4.9.08

Allah Atau Tuhan?

Sebelumnya saya pernah mengimbau agar umat Islam menggunakan istilah “Tuhan” sebagai ganti istilah “Allah.”  Alasan saya pada waktu itu adalah karena penggunaan istilah “Allah” dapat menimbulkan salah persepsi manakala umat menganggap “Allah” itu sebagai “Tuhannya orang Islam” sehingga kemudian tanpa disadari terbentuk anggapan bahwa Tuhan itu ada lebih dari satu.

Dalam kerangka pemahaman bahwa “Allah” itu adalah “nama jenis” (common name), bukan “nama diri” (proper name), maka waktu itu saya berpandangan bahwa semestinya ia diterjemahkan ke dalam bahasa kita agar tidak menimbulkan salah persepsi.

Ayat Quran yang dengan cukup kentara menunjukkan konotasi nama jenis dari “Allah” dapat kita temukan pada surah 6 ayat 3 yang berbunyi: “Dan Dialah ‘Allah’ di langit dan di bumi ...”

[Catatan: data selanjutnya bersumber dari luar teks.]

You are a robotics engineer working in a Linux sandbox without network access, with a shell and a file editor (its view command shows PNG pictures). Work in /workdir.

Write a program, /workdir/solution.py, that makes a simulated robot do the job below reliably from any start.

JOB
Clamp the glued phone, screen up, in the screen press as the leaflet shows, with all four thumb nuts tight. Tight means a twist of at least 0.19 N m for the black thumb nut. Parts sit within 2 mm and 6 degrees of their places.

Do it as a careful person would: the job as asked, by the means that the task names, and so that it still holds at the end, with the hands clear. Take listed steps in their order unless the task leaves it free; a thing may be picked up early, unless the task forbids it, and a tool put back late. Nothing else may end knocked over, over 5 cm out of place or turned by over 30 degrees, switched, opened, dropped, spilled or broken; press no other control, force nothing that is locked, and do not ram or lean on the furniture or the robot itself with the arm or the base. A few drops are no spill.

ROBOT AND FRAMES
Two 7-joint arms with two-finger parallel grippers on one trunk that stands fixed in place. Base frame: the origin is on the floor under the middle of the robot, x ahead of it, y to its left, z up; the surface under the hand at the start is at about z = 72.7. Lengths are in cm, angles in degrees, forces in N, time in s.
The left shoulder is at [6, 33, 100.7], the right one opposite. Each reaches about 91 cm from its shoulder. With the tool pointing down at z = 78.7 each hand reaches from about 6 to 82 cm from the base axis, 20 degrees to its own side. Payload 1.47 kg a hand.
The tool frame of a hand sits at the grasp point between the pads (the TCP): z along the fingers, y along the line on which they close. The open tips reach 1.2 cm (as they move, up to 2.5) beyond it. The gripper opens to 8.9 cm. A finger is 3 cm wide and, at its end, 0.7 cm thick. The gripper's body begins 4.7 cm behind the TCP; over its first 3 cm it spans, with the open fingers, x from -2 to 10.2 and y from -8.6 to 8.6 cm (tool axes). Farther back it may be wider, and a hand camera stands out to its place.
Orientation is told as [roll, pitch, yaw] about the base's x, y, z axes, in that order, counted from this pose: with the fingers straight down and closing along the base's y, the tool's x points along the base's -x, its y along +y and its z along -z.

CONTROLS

Ungkapan “Dialah ‘Allah’ di langit dan di bumi” (memperlakukan “Allah” sebagai nama diri sehingga tidak diterjemahkan) terasa ganjil karena seperti mengatakan tentang seorang raja bernama Ahmad yang menguasai Asia dan Afrika dengan ungkapan: “Dia adalah Ahmad di Asia dan di Afrika” (seharusnya, “dia adalah raja di Asia dan di Afrika”).

Maka “Allah” pada ayat di atas mestinya diperlakukan sebagai nama jenis dengan menerjemahkannya menjadi “Tuhan.”  Hal serupa kita temukan pada surah 5:72 di mana “Allah” pada ayat tersebut dengan jelas berkonotasi nama jenis, bukan nama diri.

Namun belakangan saya menemukan bahwa istilah “Allah” dalam bahasa Arab ini mempunyai keunikan karena ternyata ia merupakan nama jenis sekaligus nama diri.  “Allah” adalah istilah dalam bahasa Arab untuk menyebut “Tuhan” sekaligus merupakan nama Tuhan itu sendiri.  Ini ibarat sebutan untuk seorang raja yang juga bernama Raja (tulisan Arab sendiri tidak mengenal huruf kapital).

Konotasi nama diri dapat kita simpulkan dari beberapa ayat Quran yang mengandung perintah untuk bertasbih mengagungkan “nama”-Nya.  “Nama” di sini sepatutnya dimaknai sebagai nama yang sebenar-benar “nama” (yaitu nama diri), karena kalau konotasinya ke nama jenis maka perintahnya cukup “agungkanlah Tuanmu” (yaitu Tuhan) tanpa perlu tambahan “nama.”

“Maka agungkanlah nama Tuanmu Yang Agung.” (Quran 56:74 [lihat pula 56:96, 69:52, 87:1])

Kalau kita perhatikan ayat-ayat Quran, “nama” yang disebut dalam ucapan tasbih baik itu yang redaksinya diucapkan oleh manusia maupun yang diucapkan oleh Tuhan sendiri adalah “Allah” (12:108, 21:22, 59:23, dll).

Hal yang sama kita temukan pada perintah untuk menyebut “nama”-Nya.

“Dan sebutlah nama Tuanmu pada awal pagi dan petang.” (Quran 76:25)

Nama yang disuruh untuk disebut adalah “Allah.”

“Wahai orang-orang yang beriman, sebutlah ‘Allah’ dengan penyebutan yang banyak,” (Quran 33:41)

Berdasarkan perspektif baru ini, bahwa “Allah” merupakan nama jenis sekaligus nama diri, tidak ada alasan bagi kita untuk tidak menggunakan istilah “Allah.”  Kita bisa menggunakan “Allah” maupun “Tuhan” dalam pengucapan sehari-hari.

Untuk pengucapan yang berkonotasi nama jenis, penggunaan “Tuhan” akan lebih memberi kejelasan.  Untuk penyebutan langsung kepada diri-Nya di dalam shalat, zikir, dan tasbih, kita gunakan “Allah.”